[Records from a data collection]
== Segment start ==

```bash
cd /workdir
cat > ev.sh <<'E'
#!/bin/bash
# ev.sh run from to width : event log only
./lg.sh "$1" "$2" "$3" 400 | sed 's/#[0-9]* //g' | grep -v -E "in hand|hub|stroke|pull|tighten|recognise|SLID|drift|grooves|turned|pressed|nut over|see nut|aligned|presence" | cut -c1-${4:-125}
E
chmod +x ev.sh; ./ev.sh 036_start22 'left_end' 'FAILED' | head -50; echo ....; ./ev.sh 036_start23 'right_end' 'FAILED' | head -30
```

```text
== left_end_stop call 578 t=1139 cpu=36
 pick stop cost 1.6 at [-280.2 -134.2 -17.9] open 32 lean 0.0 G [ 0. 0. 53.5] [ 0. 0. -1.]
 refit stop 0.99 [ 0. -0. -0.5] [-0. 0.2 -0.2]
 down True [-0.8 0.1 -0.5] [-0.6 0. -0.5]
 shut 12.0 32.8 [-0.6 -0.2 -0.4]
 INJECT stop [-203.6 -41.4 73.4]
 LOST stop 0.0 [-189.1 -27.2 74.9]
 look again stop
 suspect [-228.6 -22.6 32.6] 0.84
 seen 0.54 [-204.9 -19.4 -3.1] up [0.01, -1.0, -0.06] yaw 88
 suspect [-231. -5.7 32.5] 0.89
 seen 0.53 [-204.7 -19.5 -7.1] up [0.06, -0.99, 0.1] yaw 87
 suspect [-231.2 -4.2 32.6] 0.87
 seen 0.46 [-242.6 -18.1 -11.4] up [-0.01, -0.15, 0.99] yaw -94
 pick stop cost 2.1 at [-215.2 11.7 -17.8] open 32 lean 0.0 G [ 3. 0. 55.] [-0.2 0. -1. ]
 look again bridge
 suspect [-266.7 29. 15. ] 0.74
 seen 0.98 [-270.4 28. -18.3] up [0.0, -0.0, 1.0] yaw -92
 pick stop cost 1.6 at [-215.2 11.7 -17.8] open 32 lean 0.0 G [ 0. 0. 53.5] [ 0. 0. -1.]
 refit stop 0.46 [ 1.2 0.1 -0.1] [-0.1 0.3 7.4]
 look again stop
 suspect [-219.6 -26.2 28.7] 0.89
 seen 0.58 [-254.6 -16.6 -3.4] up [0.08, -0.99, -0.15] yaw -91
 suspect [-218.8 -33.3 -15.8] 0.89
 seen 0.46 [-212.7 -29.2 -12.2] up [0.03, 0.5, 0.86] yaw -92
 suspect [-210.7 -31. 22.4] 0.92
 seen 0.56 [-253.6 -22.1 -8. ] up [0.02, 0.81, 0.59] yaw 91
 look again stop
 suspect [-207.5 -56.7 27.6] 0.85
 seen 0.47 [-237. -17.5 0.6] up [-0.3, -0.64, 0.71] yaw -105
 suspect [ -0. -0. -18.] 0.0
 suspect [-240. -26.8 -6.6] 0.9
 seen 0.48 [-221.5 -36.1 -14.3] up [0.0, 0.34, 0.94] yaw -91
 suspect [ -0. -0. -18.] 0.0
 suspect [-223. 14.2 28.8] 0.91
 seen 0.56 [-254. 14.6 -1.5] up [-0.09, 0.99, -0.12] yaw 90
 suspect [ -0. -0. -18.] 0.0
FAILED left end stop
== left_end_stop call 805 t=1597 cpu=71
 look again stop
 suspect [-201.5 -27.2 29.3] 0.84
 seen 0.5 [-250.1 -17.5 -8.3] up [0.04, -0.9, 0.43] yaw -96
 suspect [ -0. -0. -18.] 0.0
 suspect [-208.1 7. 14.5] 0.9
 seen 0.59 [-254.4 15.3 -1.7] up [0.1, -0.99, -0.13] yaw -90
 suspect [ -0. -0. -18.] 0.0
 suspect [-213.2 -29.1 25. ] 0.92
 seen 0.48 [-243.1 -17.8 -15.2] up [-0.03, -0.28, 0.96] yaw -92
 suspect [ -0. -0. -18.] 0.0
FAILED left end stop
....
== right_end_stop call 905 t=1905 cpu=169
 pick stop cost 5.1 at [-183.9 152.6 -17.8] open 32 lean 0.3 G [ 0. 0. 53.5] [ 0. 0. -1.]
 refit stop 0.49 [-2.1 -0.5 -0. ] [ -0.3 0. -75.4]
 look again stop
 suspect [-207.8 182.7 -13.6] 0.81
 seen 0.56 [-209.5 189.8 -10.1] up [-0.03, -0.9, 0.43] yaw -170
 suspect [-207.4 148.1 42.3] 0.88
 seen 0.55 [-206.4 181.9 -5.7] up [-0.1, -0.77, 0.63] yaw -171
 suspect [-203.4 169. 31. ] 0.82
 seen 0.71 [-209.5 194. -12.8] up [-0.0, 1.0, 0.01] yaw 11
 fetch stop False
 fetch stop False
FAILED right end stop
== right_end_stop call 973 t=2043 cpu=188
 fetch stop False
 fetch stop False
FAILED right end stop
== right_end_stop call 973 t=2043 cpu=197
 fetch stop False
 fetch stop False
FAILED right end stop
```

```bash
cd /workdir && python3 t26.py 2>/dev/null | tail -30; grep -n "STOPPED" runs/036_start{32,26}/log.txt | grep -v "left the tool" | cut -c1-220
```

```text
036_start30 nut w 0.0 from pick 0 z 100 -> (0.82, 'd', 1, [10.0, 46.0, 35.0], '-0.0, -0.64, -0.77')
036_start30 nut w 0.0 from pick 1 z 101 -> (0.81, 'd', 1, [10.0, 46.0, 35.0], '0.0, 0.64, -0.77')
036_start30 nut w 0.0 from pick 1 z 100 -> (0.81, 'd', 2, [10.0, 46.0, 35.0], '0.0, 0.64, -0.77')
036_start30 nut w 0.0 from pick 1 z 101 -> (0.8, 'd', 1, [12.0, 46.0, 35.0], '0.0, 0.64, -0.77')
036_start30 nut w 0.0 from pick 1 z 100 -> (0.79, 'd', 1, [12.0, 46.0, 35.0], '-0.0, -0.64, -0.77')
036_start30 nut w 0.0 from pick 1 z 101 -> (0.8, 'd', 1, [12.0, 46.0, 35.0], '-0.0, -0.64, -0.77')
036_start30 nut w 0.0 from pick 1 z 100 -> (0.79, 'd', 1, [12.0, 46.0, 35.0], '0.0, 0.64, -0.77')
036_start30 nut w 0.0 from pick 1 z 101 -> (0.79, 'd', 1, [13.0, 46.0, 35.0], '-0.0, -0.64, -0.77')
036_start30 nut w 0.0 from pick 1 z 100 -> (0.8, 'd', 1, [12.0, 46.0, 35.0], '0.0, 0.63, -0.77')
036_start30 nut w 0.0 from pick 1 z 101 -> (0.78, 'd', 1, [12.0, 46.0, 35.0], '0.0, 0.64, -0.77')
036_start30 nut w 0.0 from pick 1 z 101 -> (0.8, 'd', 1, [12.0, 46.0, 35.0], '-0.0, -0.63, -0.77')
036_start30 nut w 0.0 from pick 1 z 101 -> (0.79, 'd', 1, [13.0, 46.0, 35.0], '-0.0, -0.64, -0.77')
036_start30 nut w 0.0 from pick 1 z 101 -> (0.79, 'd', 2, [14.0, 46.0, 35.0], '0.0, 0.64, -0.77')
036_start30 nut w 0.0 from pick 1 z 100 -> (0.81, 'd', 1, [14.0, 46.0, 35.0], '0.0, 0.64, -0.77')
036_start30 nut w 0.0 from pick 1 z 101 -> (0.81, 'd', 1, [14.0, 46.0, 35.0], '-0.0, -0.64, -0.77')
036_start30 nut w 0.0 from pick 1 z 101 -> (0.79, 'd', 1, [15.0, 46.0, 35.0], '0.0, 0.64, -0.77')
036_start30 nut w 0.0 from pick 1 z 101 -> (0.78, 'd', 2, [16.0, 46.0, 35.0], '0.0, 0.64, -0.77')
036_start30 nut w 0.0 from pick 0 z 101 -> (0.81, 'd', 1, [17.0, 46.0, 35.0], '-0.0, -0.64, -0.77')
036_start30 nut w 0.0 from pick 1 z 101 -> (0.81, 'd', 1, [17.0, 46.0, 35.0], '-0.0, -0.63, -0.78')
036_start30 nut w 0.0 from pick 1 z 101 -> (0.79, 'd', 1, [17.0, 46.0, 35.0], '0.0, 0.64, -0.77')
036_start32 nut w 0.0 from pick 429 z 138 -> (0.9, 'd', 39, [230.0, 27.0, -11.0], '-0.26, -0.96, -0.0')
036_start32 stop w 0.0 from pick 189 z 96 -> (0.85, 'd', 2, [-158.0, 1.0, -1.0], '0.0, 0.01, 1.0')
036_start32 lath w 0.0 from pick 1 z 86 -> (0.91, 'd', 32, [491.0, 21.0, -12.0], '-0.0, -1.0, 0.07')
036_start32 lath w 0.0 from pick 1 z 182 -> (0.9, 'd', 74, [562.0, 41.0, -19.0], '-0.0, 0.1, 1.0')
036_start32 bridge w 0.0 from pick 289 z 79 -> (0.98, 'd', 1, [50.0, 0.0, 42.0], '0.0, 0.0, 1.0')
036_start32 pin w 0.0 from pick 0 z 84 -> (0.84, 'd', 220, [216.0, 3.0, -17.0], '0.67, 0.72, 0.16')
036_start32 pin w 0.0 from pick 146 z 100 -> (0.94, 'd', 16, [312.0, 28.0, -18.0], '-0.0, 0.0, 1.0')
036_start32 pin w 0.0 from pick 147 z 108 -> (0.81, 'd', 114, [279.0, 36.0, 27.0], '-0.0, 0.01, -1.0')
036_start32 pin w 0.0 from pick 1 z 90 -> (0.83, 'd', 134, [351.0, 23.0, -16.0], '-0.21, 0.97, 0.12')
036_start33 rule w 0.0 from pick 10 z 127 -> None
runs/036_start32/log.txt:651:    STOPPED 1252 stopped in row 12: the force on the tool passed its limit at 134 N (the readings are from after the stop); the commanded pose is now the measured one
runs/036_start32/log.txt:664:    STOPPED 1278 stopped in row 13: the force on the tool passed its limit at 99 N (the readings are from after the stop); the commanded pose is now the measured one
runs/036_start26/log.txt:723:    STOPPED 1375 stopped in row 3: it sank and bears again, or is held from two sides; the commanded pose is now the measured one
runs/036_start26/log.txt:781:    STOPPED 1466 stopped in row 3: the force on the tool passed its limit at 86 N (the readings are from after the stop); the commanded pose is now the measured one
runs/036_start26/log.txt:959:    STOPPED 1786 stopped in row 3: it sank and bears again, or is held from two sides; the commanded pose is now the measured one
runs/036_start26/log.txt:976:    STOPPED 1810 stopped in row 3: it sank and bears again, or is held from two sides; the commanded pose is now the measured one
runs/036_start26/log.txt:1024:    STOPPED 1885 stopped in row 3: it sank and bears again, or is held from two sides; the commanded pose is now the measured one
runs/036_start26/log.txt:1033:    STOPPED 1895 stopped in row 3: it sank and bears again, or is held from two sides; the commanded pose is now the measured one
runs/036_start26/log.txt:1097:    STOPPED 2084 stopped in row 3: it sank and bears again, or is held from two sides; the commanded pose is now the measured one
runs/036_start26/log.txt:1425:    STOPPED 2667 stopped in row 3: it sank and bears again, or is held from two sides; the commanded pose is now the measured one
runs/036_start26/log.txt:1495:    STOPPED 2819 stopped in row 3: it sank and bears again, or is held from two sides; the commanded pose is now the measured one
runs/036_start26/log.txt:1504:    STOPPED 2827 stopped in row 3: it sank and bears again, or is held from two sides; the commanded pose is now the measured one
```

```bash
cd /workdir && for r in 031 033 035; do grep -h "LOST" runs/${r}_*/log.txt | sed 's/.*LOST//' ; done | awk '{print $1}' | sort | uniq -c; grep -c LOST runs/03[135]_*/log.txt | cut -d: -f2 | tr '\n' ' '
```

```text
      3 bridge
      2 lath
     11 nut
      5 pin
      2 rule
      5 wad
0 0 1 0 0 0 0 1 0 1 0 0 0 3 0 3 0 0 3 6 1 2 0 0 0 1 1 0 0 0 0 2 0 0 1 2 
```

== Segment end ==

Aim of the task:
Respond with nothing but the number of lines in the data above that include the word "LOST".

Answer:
2